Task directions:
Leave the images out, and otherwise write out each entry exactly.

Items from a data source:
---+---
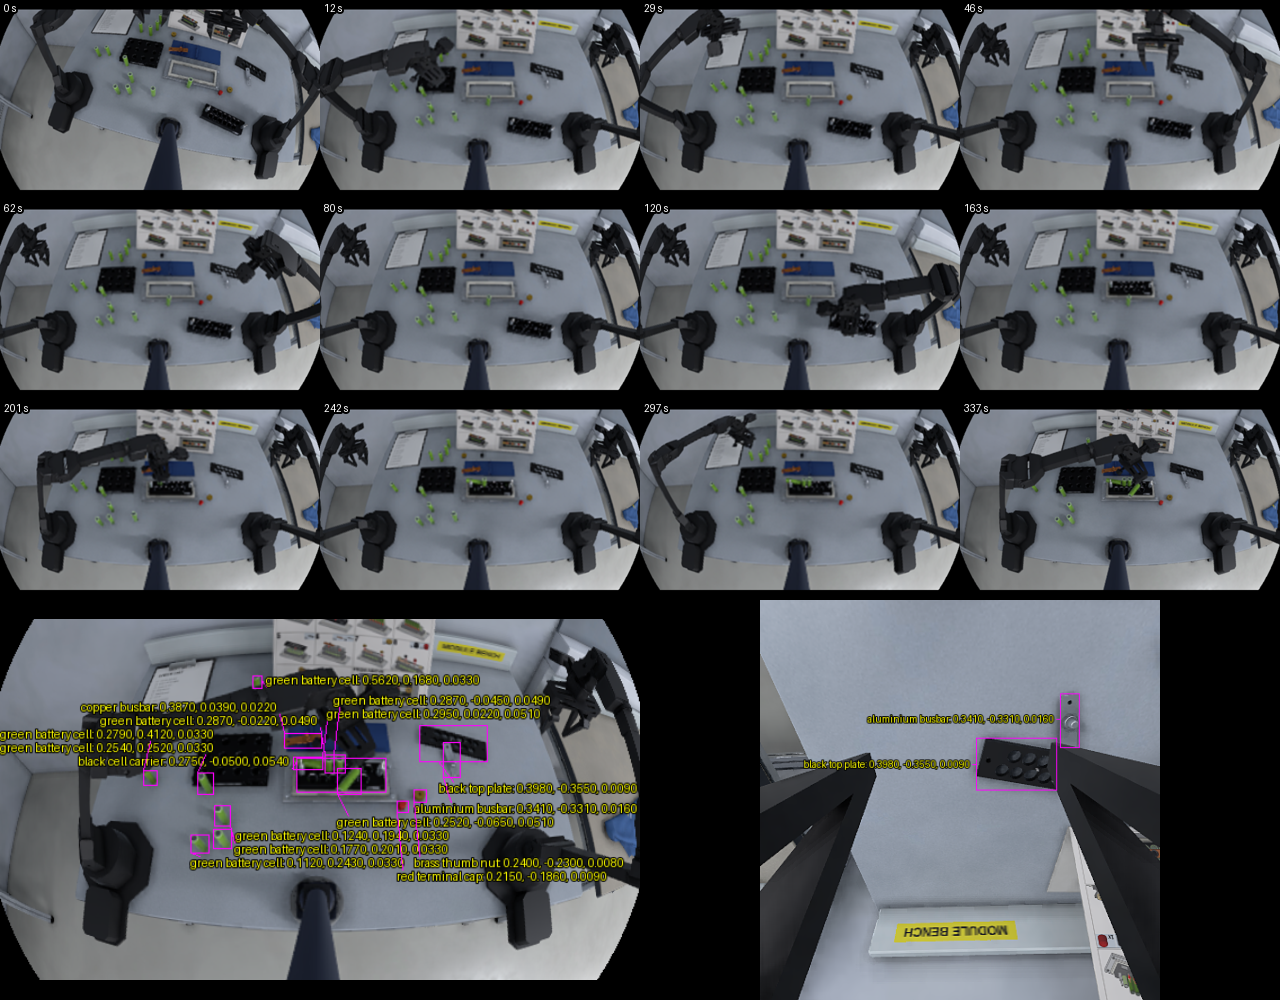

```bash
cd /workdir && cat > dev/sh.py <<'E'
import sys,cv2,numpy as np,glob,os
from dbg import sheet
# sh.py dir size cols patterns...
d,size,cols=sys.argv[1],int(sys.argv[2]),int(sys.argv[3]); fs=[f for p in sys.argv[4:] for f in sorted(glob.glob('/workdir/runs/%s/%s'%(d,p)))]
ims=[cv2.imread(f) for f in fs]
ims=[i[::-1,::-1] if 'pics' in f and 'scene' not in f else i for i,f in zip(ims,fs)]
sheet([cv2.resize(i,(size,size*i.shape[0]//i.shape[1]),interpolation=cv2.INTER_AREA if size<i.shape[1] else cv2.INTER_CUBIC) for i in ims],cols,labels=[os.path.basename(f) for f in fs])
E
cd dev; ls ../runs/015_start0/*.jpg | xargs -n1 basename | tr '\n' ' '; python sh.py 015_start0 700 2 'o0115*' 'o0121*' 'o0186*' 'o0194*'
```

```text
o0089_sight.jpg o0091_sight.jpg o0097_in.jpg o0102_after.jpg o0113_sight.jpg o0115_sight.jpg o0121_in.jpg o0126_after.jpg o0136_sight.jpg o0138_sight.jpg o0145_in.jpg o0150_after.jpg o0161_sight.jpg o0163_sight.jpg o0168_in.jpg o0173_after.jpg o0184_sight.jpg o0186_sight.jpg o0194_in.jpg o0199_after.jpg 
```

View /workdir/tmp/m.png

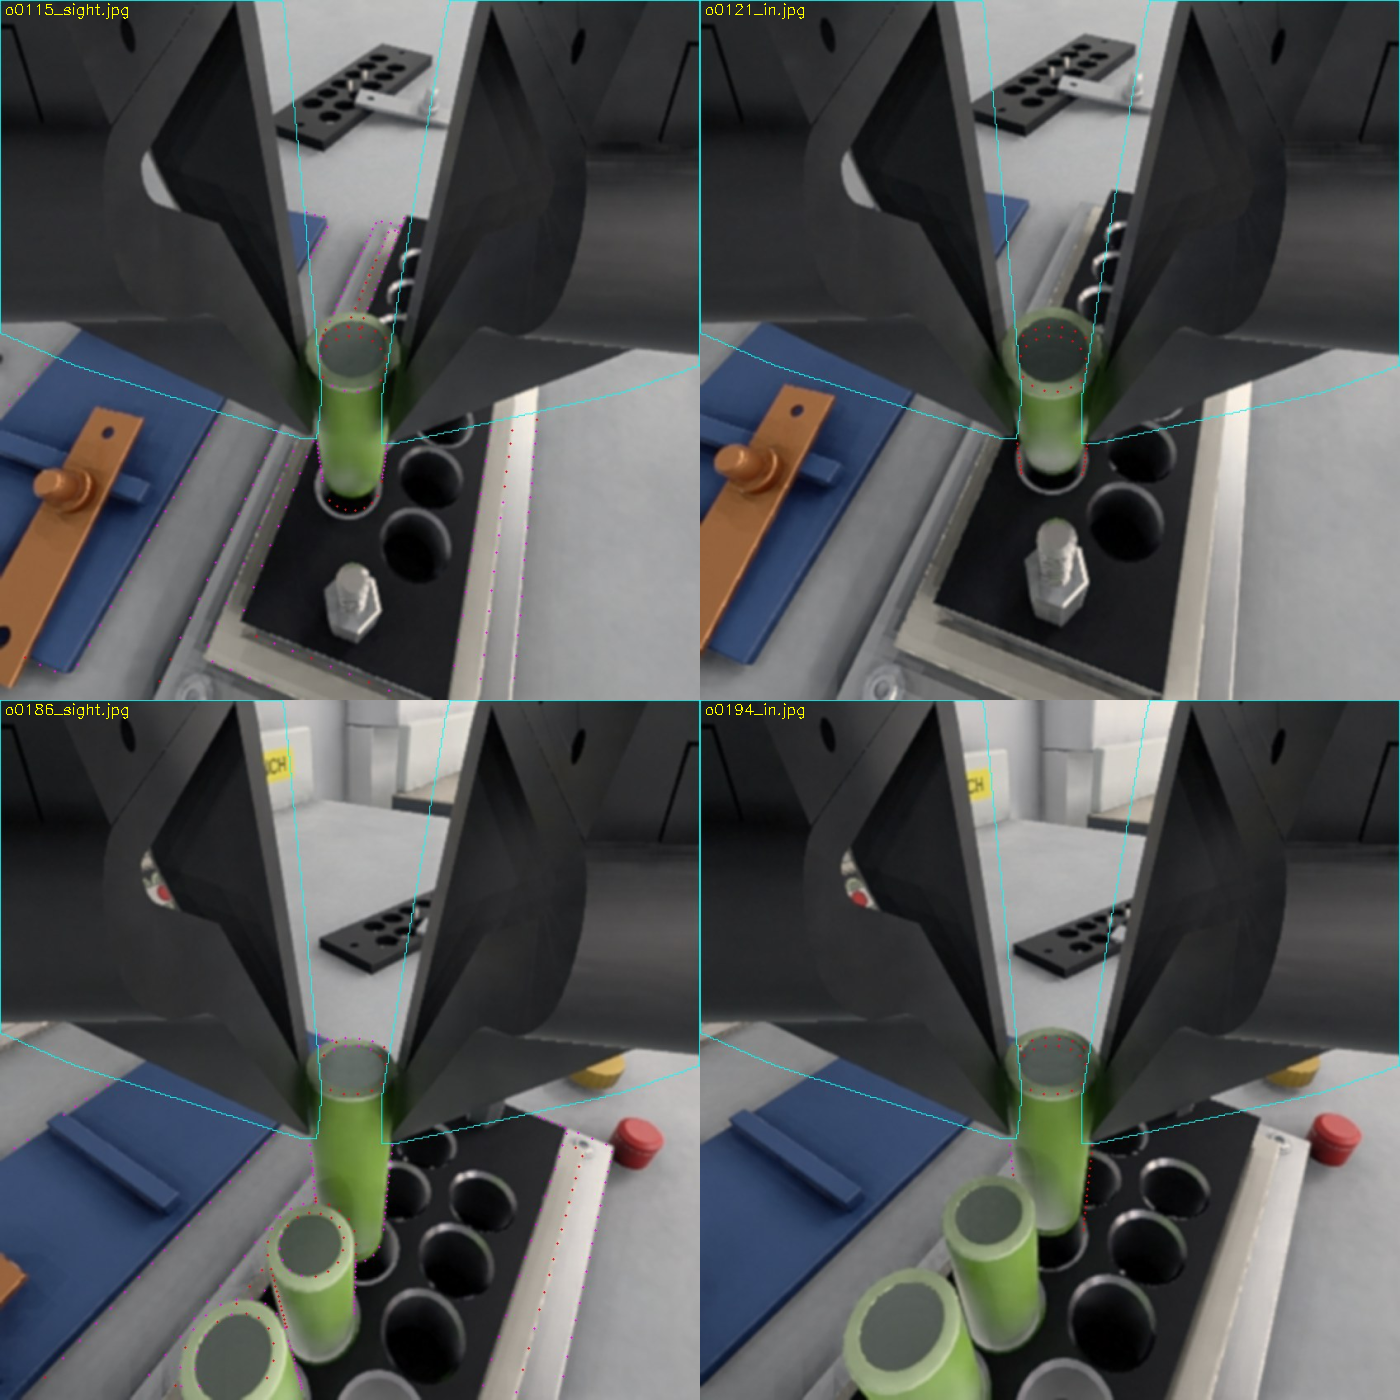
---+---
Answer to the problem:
```bash
cd /workdir && cat > dev/sh.py <<'E'
import sys,cv2,numpy as np,glob,os
from dbg import sheet
# sh.py dir size cols patterns...
d,size,cols=sys.argv[1],int(sys.argv[2]),int(sys.argv[3]); fs=[f for p in sys.argv[4:] for f in sorted(glob.glob('/workdir/runs/%s/%s'%(d,p)))]
ims=[cv2.imread(f) for f in fs]
ims=[i[::-1,::-1] if 'pics' in f and 'scene' not in f else i for i,f in zip(ims,fs)]
sheet([cv2.resize(i,(size,size*i.shape[0]//i.shape[1]),interpolation=cv2.INTER_AREA if size<i.shape[1] else cv2.INTER_CUBIC) for i in ims],cols,labels=[os.path.basename(f) for f in fs])
E
cd dev; ls ../runs/015_start0/*.jpg | xargs -n1 basename | tr '\n' ' '; python sh.py 015_start0 700 2 'o0115*' 'o0121*' 'o0186*' 'o0194*'
```

```text
o0089_sight.jpg o0091_sight.jpg o0097_in.jpg o0102_after.jpg o0113_sight.jpg o0115_sight.jpg o0121_in.jpg o0126_after.jpg o0136_sight.jpg o0138_sight.jpg o0145_in.jpg o0150_after.jpg o0161_sight.jpg o0163_sight.jpg o0168_in.jpg o0173_after.jpg o0184_sight.jpg o0186_sight.jpg o0194_in.jpg o0199_after.jpg 
```

View /workdir/tmp/m.png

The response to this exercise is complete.